I write to you, children, because you know the Father. I write to you, fathers, because you know him who is from the beginning. I write to you, young men, because you are strong, and the word of God abides in you, and you have overcome the evil one.--1 John 13-14
Much of the time, the things we think about ourselves are not what God thinks of us. As humans, we tend to construct our identities based what we can or can't do, how we fail, what we don't like about ourselves, what we wish were different about our circumstances, or bad things that have happened to us in the past. Our identities become this baklava made of a complex construction layers and filling, but instead of being crispy and delicious, they are grievous and hard to swallow.
Strip all of that stuff away, because the ONLY thing that matters about you is that God is ABSOLUTELY good, and this being who can do no evil loves you with an incorruptible love.
Taste and see that the Lord is good (Psalm 34:8).
Let me repeat: God is good, and the only thing that matters is that you are loved by Him.
A lot has happened since I last wrote almost a month ago. I have moved to a new state, started a new job, and seen the provision of God in the smallest of details during the transition. I have only been here a week, but He has made my path very clear down to the barest of details. I have stepped into blessings I did not ask for, blessings I couldn't have anticipated.

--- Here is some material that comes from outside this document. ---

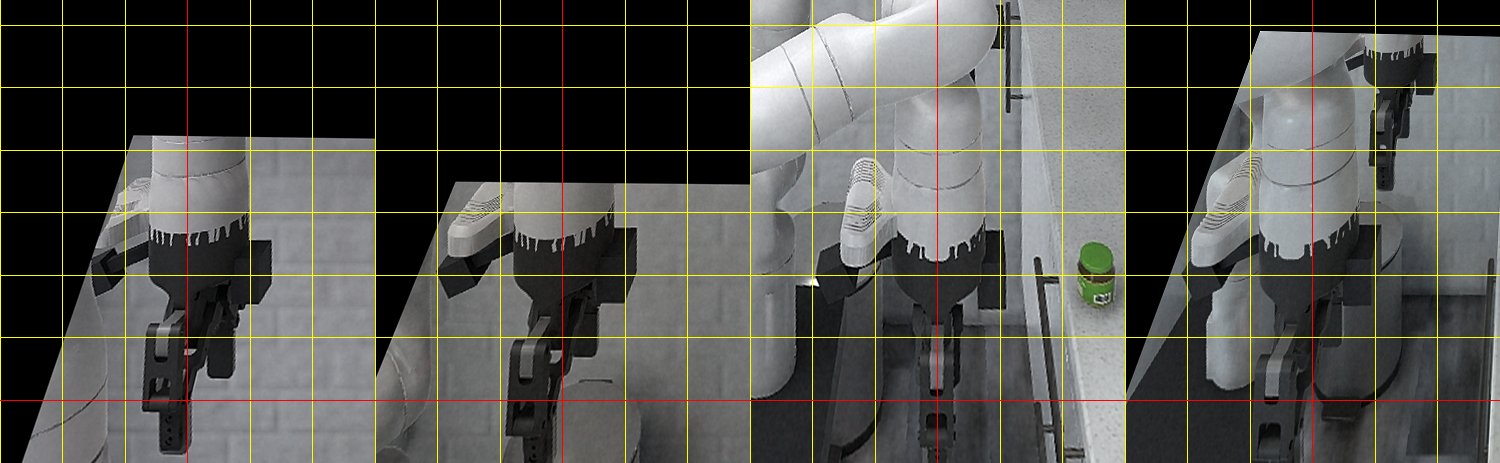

But one of the most important things that happened this month is that I really started to get it: my identity is that He loves me.
If you've read some of my past blog posts, you know that perfectionism and self-condemnation has been a struggle of mine. My natural tendency is to focus on what I have failed to acheive. When it comes to certain disciplines and weaknesses, I expect to disappoint myself.
Before I moved, I made several trips to Texas for interviews, housing searches, and general survey of the promised land. During one of these visits, my best good friend came with me, and she and I sat in the car to read the Bible outside of our lunch destination. (They have Chipotle here!!!! So exciting!) We were reading 1 John.
...that which we have seen and heard we proclaim also to you, so that you too may have fellowship with us; and indeed our fellowship is with the Father and with his Son Jesus Christ. And we are writing these things so that our joy may be complete (1:4).
John continues with a verse I've often quoted: This is the message we have heard from him and proclaim to you, that God is light, and in him is no darkness at all.
God is completely good and pure. He has lived with the Son in perfect, pure intimacy since the beginning of time. And He wants to have that intimacy with us, so that His joy and our joy may be complete.
We overcomplicate this so much in our human hearts.
As I sat there in the parking lot discussing how good the Father is, I started to share with my friend about the layers of my own identity that I don't like. I have often felt like I don't seek Him enough or love Him enough, and that I've been resistant to His ways. I started to tell her about the ways I feel disappointed in myself and frustrated with my own spiritual imperfection.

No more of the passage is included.